不远处有一个人仰躺在地上,胸口被薄子夏的短刀击中,血从他身下不断涌出来。薄子夏着急地要走过去查看,合德拦住她:“且慢。”
合德蹲下身,手轻轻挑起一段银丝。薄子夏这时才注意到,有一根细如发丝的琴弦拦在两棵树中间,绷得很紧。如果薄子夏贸然迈步过去,难免会割破皮肤。她想起早上死的那名吐蕃小伙子,也许这黑衣人是凶手,但他又是什么来头?
“这上面恐怕涂了□□。”合德捻了捻那琴弦,又抓起一把雪擦手,“哪怕只是被划伤一点,都有性命之忧。”
薄子夏看到琴弦上挂了几颗血珠,忍不住皱眉。合德抬头看见,笑起来:“这是那个黑衣人的血。他临死之前,也拼着一口气要将这琴弦布下,是个可敬的死士。”
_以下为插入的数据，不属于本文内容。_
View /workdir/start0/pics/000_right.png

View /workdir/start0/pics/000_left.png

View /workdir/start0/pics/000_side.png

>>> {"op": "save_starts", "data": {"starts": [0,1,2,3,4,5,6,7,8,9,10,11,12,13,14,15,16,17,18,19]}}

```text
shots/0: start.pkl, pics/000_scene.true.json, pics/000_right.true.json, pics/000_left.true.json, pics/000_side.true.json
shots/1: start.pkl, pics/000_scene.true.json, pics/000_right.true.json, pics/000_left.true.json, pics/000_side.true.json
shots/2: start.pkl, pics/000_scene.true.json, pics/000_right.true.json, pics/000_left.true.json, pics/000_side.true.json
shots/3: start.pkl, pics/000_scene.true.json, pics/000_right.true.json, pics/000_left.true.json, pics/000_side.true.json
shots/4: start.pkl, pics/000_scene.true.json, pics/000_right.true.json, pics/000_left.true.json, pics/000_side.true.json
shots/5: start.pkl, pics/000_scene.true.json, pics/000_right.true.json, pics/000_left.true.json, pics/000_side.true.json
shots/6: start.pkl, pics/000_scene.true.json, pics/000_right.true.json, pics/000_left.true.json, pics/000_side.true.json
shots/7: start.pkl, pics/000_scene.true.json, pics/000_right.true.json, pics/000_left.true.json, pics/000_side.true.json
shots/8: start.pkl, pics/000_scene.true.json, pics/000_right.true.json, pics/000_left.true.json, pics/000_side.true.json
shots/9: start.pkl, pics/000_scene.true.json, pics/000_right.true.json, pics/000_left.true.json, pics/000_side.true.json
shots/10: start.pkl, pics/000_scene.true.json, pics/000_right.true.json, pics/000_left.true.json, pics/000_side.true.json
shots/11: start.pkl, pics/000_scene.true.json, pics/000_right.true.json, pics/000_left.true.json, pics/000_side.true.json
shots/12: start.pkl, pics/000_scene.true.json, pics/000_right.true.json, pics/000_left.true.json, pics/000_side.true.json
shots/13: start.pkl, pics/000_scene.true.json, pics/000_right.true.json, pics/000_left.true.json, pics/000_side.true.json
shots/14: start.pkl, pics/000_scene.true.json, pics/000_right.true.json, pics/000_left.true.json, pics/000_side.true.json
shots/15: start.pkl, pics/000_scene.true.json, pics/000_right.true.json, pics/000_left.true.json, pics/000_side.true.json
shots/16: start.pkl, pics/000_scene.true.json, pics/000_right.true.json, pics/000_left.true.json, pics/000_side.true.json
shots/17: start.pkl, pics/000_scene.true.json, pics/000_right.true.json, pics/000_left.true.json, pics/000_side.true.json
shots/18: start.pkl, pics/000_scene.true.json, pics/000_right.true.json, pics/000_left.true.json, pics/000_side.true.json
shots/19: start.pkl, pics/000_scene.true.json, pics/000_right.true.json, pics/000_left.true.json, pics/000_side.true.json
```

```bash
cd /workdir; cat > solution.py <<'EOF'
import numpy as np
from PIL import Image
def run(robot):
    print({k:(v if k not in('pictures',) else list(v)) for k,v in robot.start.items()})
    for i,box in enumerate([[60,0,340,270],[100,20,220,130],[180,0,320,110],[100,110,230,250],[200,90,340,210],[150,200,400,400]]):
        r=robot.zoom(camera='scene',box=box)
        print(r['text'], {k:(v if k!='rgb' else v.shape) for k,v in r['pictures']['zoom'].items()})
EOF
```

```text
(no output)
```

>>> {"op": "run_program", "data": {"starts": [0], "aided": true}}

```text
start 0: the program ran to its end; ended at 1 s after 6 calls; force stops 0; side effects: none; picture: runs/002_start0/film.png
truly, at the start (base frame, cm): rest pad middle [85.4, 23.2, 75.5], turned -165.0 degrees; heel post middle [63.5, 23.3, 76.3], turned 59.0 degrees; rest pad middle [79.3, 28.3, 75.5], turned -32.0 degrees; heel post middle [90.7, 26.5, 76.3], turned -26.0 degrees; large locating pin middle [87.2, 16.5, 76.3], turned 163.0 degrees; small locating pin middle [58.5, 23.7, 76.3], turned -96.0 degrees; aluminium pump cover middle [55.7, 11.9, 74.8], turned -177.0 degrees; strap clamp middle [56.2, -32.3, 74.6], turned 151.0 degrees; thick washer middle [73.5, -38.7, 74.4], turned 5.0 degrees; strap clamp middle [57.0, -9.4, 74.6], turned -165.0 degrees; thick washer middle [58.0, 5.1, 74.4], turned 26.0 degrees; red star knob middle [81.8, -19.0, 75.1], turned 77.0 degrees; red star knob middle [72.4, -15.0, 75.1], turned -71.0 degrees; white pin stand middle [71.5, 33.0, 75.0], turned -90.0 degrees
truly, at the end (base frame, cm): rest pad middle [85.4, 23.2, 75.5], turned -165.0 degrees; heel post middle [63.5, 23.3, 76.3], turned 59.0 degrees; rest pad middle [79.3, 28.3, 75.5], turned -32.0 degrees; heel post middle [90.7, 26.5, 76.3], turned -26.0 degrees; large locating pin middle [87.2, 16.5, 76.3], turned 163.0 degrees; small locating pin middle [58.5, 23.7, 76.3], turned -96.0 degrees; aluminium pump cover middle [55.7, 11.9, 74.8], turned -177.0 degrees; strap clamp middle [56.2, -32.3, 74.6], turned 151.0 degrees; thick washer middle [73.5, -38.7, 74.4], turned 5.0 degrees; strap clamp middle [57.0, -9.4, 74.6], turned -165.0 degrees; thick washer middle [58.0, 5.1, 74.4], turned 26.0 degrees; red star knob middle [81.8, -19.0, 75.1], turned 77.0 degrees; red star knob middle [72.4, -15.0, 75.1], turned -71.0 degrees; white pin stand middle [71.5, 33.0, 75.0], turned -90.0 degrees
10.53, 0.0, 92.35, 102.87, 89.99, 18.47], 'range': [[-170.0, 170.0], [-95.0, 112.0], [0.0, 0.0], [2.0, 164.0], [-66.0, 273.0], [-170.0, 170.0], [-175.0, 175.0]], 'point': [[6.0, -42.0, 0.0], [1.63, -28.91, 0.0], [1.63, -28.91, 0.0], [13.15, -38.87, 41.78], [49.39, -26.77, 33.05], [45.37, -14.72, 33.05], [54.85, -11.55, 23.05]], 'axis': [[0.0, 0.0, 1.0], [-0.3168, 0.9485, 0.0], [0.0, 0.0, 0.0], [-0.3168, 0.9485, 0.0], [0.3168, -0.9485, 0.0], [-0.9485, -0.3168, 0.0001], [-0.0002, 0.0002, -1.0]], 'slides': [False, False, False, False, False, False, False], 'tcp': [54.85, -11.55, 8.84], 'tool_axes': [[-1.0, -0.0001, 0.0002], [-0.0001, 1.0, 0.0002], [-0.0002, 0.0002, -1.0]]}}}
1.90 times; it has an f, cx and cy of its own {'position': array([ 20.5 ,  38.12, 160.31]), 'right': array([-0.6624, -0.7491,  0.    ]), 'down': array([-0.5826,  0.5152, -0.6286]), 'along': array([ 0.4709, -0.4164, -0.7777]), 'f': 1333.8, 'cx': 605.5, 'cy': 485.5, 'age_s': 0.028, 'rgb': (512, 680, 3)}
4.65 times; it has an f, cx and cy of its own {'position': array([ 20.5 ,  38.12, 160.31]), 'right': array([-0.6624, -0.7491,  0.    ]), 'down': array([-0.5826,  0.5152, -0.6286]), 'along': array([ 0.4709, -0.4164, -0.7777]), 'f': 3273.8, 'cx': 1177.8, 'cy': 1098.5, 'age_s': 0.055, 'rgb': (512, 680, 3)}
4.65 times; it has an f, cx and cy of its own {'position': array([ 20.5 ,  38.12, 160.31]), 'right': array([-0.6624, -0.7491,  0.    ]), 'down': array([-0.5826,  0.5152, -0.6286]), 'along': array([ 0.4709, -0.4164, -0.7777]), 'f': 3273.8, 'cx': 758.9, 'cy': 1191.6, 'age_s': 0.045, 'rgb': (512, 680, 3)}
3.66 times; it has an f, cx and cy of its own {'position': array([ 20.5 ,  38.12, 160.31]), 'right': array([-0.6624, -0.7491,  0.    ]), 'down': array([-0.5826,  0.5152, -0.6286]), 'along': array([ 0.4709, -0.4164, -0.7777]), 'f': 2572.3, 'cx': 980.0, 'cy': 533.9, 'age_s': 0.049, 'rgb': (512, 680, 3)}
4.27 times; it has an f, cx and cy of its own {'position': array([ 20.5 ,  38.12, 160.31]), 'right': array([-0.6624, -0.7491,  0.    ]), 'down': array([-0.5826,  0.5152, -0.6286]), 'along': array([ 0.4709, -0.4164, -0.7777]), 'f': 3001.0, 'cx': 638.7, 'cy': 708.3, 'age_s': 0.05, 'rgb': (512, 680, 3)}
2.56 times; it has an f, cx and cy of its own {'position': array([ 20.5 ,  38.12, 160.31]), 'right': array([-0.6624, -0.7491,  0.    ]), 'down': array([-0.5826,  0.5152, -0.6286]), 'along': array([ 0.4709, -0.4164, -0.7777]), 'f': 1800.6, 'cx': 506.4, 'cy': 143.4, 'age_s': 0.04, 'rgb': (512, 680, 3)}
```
两人小心翼翼地迈过琴弦,靠近躺在雪地上的黑衣人的尸体。合德径直走过去,探了探那人的脖颈,回头笑道:“姐姐的刀法倒是有长进,一刀致命。”
“他到底是什么人?”薄子夏在合德身旁蹲下。她和合德的手腕依然被扣在一起,因此合德的一举一动都牵制着她。
“修罗道的人。”合德叹口气,手伸入黑衣人的衣襟中,不多时,从里面拽出块木牌,大致模样与合德的那块木牌相似,只是要新很多。光线太暗,看不清楚木牌上的名字,薄子夏对此人的名字也没什么兴趣,“而且是乾达婆派出来的。”
“乾达婆?为什么……”
“乾达婆是婆雅稚的妻子,就算他们再同床异梦,乾达婆也要做出帮助婆雅稚的表象。”合德笑了笑说,“而且乾达婆千方百计想要隐匿白袖萝的存在,她更不可能在此刻忤逆婆雅稚。”
合德将短刀从黑衣人的胸口拔了出来,鲜血汩汩涌出来。合德在雪上将刀刃擦了擦,丢还给薄子夏:“收好了,我想这里埋伏的不止这一人,恐怕有好几人。”
“好几人?”薄子夏的牙齿开始打架,夜里的树林中实在太冷了。
“乾达婆手下大约有十来名这种死士,称之为‘鬼’,他们大抵身怀绝技。我不知道婆雅稚是怎么想的,但看样子,他打算将厉鬼道赶尽杀绝。”合德轻声说,见薄子夏冷得发抖,便侧过身,用一只手臂揽过她,紧紧将她拥在怀中。
树林中树枝被风吹动,发出沙沙的声音,偶尔有寒号鸟尖利地怪号两声。合德的呼吸近在咫尺,薄子夏贴着她的身体,似乎能听到对方缓慢的心跳声。被铁环扣在一起的手臂无法拥抱,合德就紧攥住她的手指,仿佛要抓住她身体每一处真实的存在,生怕山上的风一吹,她就如晨雾一般散了。
“还冷吗?”合德凑在薄子夏的耳边,轻声问。月光下,她的模样好像有些变化,脸颊苍白得近乎透明,像是从冰河里沐浴而出的异族神袛,而不是薄子夏所熟悉的合德。薄子夏暗想,在自己眼前的这人,究竟是合德,还是舍脂?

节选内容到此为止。